Figure 2 shows the phase diagram of the MgCO3-SiO2 system based on the present and previous studies. The temperature of magnesite decarbonation is consistent with ref. 13 but higher than ref. 12 up to 70 GPa. We discovered the phase transformations from CaCl2-type SiO2 + MgCO3 phase II to bridgmanite + diamond + O2 and from seifertite + MgCO3 phase II to bridgmanite/post-perovskite + diamond + O2 for the first time in this experiment. The decomposition boundary of CO2 has a steep gradient in the present phase diagram of MgCO3-SiO2 system which is not consistent with the results of any previous studies on CO2, such as decomposition28 or phase transition of CO230.

Figure 2: Phase diagram of the MgCO3-SiO2 system.
figure 2

The closed and open symbols represent the results of the present study and ref. 13, respectively. The colors of the symbols show the observed phases as follow: blue: MgCO3 + SiO2, green: MgSiO3 ± MgCO3 ± SiO2 (+CO2), red: MgSiO3 + C ± MgCO3 ± SiO2. The present phase boundaries in the MgCO3-SiO2 system are shown by black solid and dotted lines. The non-equilibrium phases are shown as a small font in the index column above the phase diagram. The referred phase boundaries between CO2-V and ionic CO230 and between CO2-V and C + O228 are gray dotted lines, shown by ‘Y11’ and ‘L11’, respectively. The phase boundaries of SiO2 stishovite (St)-to-CaCl2-type SiO2 (CS)24 and CaCl2-type SiO2 (CS)-to-seifertite (Se)25, the phase boundary of MgSiO3 bridgmanite (Br)-to-post-perovskite phase (PPv)37, and those of MgCO3 magnesite-to-MgCO3 liquid and MgCO3 liquid-to-MgO + CO220 are shown by gray solid lines.
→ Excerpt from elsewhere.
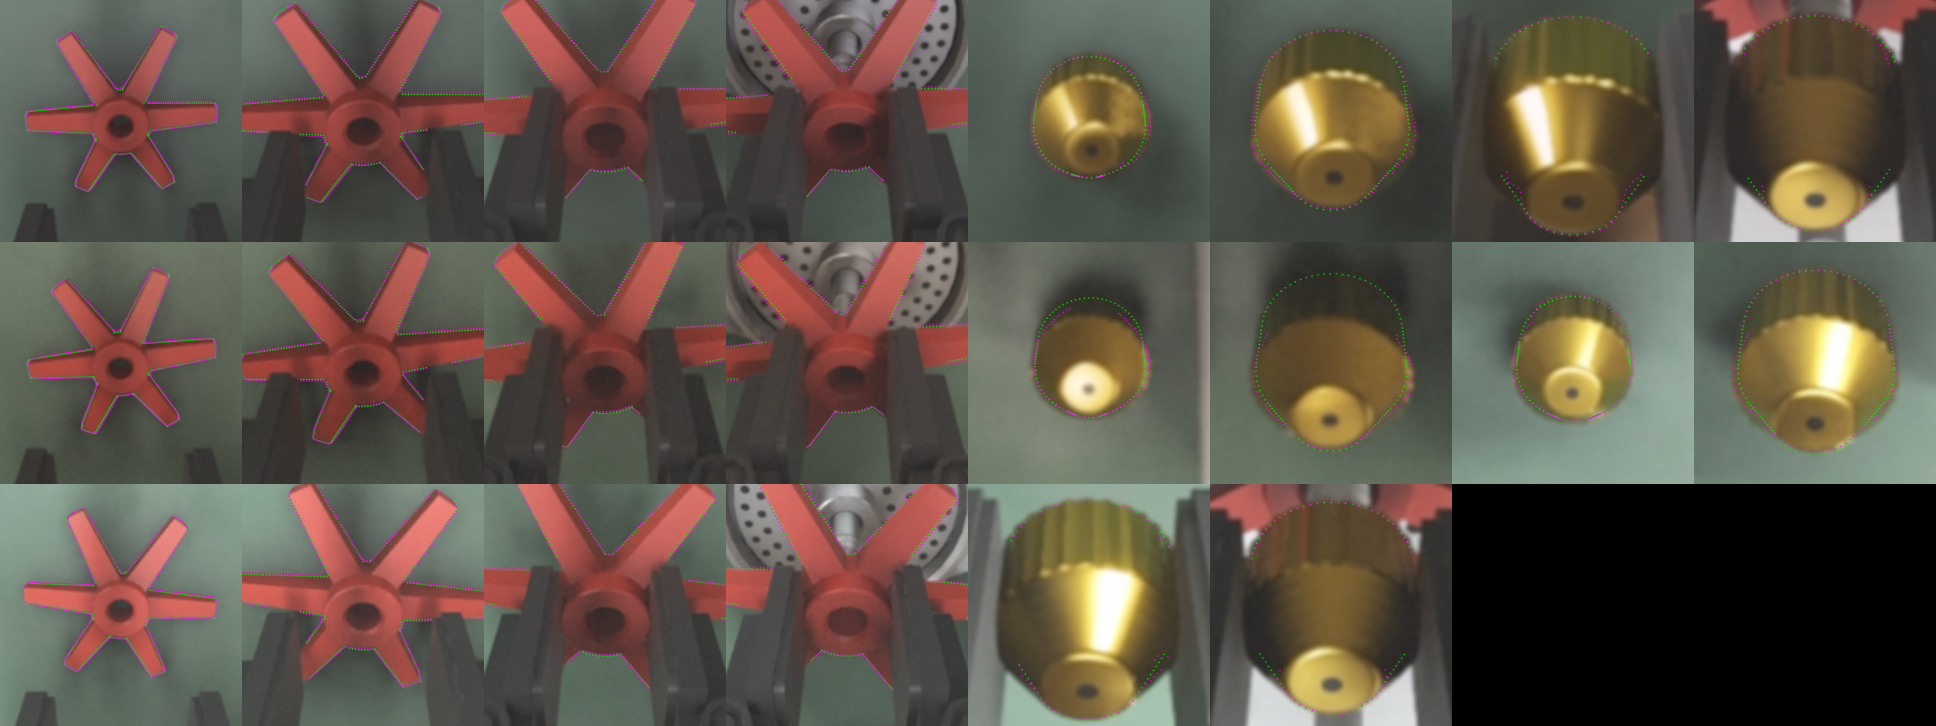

Since the reactions between MgCO3 and SiO2 may be expected in deeply subducted slabs13,26,27, we should consider the phase relations in the MgCO3-SiO2 system on subducting depth-temperature paths. The phase boundaries of the MgCO3-SiO2 system are shown with several slab geotherms31 in Fig. 3. The slab geotherms in Fig. 3a are models based on the geological observations32 and mineralogical hypothesis31 in the present Earth. The super-deep diamonds form Juina kimberlite were considered to be related to Gondwana subduction and formed at 150 Ma5. Therefore, the colder geotherms like the modern Earth may be useful to be compared with the MgCO3-SiO2 reactions. The reactions in this system provide important information for understanding the stability limits of MgCO3 in deep subduction.

Figure 3: Change of carbon-bearing phases in the slabs descending into the lower mantle.
figure 3

(a) The phase boundaries in the MgCO3-SiO2 system are denoted with the Earth’s geotherms. The gray solid zone shows the mantle adiabat33. The blue and red solid arrows are the depth-temperature paths of Tonga and Mexico subduction zones, where the coldest and hottest slabs were modeled in ref. 32, respectively. The hypothetical models of the “hot”, “cold” and “very cold” slabs31 are shown by the orange, light blue and blue arrows, respectively, and the zone of each color is extrapolation of each path. The series of paths of cold-slab geotherm below the mantle transition zone represent the case of the fast subduction, stagnant and the slow subduction31. (b) The schematic model of the super-deep diamond’s formation. The orange, light blue and blue lines represent the “hot”, “cold” and “very cold” subducting slabs31, respectively. The green circles and diamond-shaped symbols indicate the possible depth of CO2 and diamond formation, respectively.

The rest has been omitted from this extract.